BROOKLYN — The NYPD will boost protection at the city's African-American churches following the shooting deaths of nine people at a historic black church in Charleston, S.C., Wednesday night.
Mayor Bill de Blasio held a moment of silence and announced the increased resources "directed at protecting African-American churches in this city" during an unrelated press conference at Prospect Park Thursday.
"There are so many people here who hail from South Carolina, and it’s a very, very painful moment for all of us," said de Blasio. "I want everyone to know there’s no place in New York City for this kind of hatred."
The announcement came shortly before police announced they had arrested a suspect in the shooting, Dylann Storm Roof, 21.
Charleston Police Chief Gregory Mullen said Roof, of Lexington, S.C., was arrested in Shelby, N.C. during a traffic stop.

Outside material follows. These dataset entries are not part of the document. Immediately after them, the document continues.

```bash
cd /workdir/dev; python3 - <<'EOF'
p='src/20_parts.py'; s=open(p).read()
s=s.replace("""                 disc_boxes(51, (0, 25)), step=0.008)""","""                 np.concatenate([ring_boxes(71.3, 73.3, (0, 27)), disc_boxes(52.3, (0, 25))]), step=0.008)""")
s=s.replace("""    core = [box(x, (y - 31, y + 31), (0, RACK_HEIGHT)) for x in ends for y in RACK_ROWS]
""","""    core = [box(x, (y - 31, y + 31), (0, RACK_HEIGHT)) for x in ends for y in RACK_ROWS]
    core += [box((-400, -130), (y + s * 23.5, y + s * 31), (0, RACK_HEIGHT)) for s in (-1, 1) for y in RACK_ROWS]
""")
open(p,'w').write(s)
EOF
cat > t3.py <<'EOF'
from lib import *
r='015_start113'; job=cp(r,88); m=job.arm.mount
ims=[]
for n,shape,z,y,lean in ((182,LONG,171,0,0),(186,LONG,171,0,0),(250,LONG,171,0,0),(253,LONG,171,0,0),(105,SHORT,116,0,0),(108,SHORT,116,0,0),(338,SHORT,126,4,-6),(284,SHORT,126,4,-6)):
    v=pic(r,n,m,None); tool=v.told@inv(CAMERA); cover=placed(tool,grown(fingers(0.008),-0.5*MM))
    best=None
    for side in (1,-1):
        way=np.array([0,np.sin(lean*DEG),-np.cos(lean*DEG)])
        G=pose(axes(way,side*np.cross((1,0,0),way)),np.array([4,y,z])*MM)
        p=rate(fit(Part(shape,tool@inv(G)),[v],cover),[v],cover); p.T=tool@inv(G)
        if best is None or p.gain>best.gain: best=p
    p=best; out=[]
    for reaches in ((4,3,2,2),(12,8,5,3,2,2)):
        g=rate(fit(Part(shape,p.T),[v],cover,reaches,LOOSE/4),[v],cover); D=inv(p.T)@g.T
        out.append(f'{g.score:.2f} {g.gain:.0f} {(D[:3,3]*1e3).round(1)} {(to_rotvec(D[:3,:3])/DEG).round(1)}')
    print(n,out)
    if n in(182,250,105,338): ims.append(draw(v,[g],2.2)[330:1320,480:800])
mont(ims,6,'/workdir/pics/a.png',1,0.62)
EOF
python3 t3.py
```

Roof is white and the shooting is being investigated as a hate crime. Mullen called it a "tragic, heinous" crime.
According to police, Roof sat in on a prayer meeting at the Emmanuel African Methodist Episcopal Church for more than an hour before he opened fire, killing three men and six women.
The reaction to the killing in New York City was swift. The Rev. Al Sharpton planned to offer a reward before the killer was arrested.
"What has our society come to when people in a prayer meeting in the sacred halls of a church can be shot in what is deemed (as a) possible hate crime," Sharpton said in a statement.
Public Advocate Letitia James described the shooting as "horrific violence" that is "an affront to everything we hold dear."
Brooklyn Borough President Eric Adams announced plans to host an "emergency meeting" Thursday afternoon with local clergy and officials from the NYPD's Intelligence Division and Counterterrorism Bureau.
"That was a terrorist act," Adams said in describing the shooting.
The meeting is an effort to "prepare ourselves to make sure we don’t have any copycats," Adams added.
The mayor said there was no "specific evidence" of any possible copycat attacks. He described the beefed up protections at black churches as a protocol already in place that is used at "key community locations" when there are attacks on the Jewish community.
"We, in this case, are going to reinforce key African-American religious institutions, and be very watchful for anything that suggests any other type of attack," de Blasio said.